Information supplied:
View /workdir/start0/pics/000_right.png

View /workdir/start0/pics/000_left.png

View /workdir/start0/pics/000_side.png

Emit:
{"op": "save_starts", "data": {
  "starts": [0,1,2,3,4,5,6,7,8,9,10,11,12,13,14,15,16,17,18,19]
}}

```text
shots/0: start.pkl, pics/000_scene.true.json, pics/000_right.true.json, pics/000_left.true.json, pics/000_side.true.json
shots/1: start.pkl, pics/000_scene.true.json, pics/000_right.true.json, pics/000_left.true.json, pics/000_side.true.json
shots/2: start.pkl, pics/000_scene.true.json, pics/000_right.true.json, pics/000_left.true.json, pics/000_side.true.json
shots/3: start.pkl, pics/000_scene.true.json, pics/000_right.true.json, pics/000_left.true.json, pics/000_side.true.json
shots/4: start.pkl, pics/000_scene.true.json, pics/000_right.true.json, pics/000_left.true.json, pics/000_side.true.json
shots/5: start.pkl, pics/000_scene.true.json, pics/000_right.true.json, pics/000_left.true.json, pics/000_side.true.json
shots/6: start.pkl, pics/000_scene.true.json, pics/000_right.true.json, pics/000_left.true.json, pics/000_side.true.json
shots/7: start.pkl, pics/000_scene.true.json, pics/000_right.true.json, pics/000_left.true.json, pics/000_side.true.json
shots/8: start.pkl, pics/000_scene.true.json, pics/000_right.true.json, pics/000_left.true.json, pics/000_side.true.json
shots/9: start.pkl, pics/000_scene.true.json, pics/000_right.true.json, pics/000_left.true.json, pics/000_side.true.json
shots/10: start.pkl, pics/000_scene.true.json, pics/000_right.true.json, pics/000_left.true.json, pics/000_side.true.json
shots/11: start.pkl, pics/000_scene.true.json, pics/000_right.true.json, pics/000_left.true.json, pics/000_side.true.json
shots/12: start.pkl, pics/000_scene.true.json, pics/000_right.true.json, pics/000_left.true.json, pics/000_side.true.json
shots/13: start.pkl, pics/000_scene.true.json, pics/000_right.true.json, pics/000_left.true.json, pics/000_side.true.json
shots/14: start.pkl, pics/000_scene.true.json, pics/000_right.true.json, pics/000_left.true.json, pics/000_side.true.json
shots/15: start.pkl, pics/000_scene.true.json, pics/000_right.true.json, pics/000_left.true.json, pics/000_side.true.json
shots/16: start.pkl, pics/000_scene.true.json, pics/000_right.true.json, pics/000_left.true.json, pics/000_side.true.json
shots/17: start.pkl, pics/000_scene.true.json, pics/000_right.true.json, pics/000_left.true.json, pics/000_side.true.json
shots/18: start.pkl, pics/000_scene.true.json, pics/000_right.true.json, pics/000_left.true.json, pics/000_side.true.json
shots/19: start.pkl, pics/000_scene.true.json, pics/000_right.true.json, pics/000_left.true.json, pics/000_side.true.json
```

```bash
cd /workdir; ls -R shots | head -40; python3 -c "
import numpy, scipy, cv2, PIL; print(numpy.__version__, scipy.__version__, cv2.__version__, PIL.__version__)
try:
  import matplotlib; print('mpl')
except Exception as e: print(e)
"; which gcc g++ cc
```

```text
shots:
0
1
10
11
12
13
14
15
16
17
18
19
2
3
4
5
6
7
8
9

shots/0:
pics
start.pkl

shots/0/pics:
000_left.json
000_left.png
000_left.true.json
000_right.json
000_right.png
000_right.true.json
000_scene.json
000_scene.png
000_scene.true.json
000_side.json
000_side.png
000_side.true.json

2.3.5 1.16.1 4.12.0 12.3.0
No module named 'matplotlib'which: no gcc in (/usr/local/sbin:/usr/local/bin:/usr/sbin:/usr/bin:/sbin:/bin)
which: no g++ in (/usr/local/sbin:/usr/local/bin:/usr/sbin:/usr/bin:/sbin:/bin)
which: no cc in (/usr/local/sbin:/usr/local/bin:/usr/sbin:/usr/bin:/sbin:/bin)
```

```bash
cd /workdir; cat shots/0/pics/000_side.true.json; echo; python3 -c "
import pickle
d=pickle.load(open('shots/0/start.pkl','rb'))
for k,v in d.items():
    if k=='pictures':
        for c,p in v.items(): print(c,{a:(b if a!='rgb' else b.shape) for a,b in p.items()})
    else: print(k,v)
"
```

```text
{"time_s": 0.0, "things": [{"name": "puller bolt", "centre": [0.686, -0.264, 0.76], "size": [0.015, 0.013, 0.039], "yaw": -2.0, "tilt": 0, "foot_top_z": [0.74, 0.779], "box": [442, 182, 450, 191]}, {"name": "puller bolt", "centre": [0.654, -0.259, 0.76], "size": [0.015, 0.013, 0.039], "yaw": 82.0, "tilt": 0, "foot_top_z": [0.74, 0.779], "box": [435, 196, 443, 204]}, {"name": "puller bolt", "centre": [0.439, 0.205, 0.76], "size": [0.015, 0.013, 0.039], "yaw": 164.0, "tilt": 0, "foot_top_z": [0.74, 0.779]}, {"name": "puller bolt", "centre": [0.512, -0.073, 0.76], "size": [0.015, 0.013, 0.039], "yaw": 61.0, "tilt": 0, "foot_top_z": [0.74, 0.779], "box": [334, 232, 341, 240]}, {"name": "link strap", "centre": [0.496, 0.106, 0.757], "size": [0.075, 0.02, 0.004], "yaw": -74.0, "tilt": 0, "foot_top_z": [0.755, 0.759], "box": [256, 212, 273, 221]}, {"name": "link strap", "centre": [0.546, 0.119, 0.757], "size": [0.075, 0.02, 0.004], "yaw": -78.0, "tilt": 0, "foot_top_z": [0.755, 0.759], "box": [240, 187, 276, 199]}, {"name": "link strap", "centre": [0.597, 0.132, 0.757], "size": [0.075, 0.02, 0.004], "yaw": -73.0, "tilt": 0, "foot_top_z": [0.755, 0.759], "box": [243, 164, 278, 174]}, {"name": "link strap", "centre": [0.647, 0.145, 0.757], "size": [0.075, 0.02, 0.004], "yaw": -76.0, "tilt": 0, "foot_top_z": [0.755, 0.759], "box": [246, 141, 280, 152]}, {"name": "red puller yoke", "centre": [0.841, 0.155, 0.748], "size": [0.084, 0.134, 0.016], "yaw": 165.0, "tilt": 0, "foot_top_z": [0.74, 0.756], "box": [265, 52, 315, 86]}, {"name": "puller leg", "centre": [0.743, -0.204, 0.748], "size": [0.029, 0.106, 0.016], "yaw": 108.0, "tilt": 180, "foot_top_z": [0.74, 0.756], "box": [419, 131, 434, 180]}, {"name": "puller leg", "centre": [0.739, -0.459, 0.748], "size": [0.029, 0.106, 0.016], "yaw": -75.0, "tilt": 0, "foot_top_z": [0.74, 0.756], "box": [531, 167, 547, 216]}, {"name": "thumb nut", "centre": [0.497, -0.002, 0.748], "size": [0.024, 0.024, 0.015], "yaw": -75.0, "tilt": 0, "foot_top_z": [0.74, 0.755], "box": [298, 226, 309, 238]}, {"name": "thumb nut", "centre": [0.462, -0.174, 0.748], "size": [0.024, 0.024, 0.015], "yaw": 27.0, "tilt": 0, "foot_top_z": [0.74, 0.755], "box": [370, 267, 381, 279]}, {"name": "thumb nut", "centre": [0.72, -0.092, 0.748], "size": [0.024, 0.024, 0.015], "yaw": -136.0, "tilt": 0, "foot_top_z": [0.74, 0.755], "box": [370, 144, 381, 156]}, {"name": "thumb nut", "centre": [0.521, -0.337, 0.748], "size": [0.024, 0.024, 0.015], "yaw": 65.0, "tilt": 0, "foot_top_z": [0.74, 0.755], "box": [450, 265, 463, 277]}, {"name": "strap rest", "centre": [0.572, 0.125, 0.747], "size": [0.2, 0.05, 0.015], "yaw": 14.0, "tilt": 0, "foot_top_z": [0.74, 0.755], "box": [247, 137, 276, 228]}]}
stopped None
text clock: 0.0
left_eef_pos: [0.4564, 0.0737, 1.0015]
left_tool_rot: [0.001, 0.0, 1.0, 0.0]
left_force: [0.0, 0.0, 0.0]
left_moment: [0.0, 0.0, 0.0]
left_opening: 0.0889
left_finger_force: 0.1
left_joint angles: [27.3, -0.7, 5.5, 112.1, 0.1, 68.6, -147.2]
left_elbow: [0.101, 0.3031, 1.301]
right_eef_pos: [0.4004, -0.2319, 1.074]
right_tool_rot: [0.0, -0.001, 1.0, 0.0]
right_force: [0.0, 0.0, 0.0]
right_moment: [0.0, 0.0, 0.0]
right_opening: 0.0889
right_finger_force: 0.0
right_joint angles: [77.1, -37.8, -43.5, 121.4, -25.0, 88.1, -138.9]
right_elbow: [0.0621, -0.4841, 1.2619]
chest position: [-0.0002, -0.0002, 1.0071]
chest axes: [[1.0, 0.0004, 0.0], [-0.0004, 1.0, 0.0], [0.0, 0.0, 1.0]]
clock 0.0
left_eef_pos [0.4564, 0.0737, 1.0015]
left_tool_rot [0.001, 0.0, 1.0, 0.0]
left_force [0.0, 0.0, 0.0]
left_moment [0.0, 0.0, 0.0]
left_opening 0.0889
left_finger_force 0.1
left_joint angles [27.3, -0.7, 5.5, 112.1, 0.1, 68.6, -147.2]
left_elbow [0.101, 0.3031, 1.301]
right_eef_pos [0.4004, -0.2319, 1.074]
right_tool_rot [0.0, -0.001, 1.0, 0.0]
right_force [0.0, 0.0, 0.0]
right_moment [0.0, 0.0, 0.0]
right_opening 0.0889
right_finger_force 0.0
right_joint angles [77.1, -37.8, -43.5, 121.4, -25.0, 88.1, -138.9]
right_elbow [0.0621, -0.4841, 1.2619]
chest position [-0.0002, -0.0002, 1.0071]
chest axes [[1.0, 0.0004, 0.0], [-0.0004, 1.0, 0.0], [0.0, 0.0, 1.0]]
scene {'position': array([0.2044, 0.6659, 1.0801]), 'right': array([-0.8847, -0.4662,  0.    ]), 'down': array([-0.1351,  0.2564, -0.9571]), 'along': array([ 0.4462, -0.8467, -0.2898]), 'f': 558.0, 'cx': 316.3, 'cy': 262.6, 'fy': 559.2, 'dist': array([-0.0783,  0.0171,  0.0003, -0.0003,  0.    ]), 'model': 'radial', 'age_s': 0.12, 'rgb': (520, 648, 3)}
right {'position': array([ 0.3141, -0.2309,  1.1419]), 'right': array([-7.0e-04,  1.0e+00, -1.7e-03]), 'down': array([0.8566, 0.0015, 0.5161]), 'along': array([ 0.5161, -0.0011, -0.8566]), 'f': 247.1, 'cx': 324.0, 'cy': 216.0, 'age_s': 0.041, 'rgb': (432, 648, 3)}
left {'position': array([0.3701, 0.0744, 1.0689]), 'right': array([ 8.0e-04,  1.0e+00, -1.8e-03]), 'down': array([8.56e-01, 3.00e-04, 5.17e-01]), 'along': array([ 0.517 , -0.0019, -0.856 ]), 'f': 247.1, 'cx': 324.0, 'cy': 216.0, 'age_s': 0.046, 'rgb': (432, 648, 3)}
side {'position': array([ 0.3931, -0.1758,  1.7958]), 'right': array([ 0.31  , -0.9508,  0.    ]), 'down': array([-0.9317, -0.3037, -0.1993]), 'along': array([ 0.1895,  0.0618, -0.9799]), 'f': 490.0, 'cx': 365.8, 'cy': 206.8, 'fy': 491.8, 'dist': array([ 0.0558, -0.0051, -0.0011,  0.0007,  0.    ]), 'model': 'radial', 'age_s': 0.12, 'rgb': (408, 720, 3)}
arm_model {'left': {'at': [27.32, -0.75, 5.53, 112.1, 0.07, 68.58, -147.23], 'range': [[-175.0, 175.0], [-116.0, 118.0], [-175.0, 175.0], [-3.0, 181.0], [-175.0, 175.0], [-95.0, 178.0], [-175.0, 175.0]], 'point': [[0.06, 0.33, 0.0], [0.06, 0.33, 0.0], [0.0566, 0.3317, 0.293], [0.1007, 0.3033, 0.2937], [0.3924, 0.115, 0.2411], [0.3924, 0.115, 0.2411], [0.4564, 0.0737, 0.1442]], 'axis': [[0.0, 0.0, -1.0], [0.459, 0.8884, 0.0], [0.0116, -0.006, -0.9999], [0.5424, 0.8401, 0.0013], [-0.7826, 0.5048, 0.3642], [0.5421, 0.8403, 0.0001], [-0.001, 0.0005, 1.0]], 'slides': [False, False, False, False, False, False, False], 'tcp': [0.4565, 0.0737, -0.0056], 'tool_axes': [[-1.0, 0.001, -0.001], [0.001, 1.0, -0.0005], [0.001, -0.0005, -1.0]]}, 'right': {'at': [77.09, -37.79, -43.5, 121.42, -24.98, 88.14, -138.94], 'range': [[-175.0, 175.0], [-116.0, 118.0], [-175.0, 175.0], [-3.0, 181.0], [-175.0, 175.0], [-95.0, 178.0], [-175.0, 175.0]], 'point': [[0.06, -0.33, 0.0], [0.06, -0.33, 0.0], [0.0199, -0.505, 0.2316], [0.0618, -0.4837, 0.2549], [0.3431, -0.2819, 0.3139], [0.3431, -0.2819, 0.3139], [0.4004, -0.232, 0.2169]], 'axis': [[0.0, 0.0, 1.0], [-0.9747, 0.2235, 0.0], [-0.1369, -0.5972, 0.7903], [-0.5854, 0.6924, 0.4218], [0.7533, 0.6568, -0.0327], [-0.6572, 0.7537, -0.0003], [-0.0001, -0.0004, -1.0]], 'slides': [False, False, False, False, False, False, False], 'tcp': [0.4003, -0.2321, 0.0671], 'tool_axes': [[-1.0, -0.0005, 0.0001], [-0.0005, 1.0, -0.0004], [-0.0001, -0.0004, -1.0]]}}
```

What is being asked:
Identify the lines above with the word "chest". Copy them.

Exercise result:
chest position: [-0.0002, -0.0002, 1.0071]
chest axes: [[1.0, 0.0004, 0.0], [-0.0004, 1.0, 0.0], [0.0, 0.0, 1.0]]
chest position [-0.0002, -0.0002, 1.0071]
chest axes [[1.0, 0.0004, 0.0], [-0.0004, 1.0, 0.0], [0.0, 0.0, 1.0]]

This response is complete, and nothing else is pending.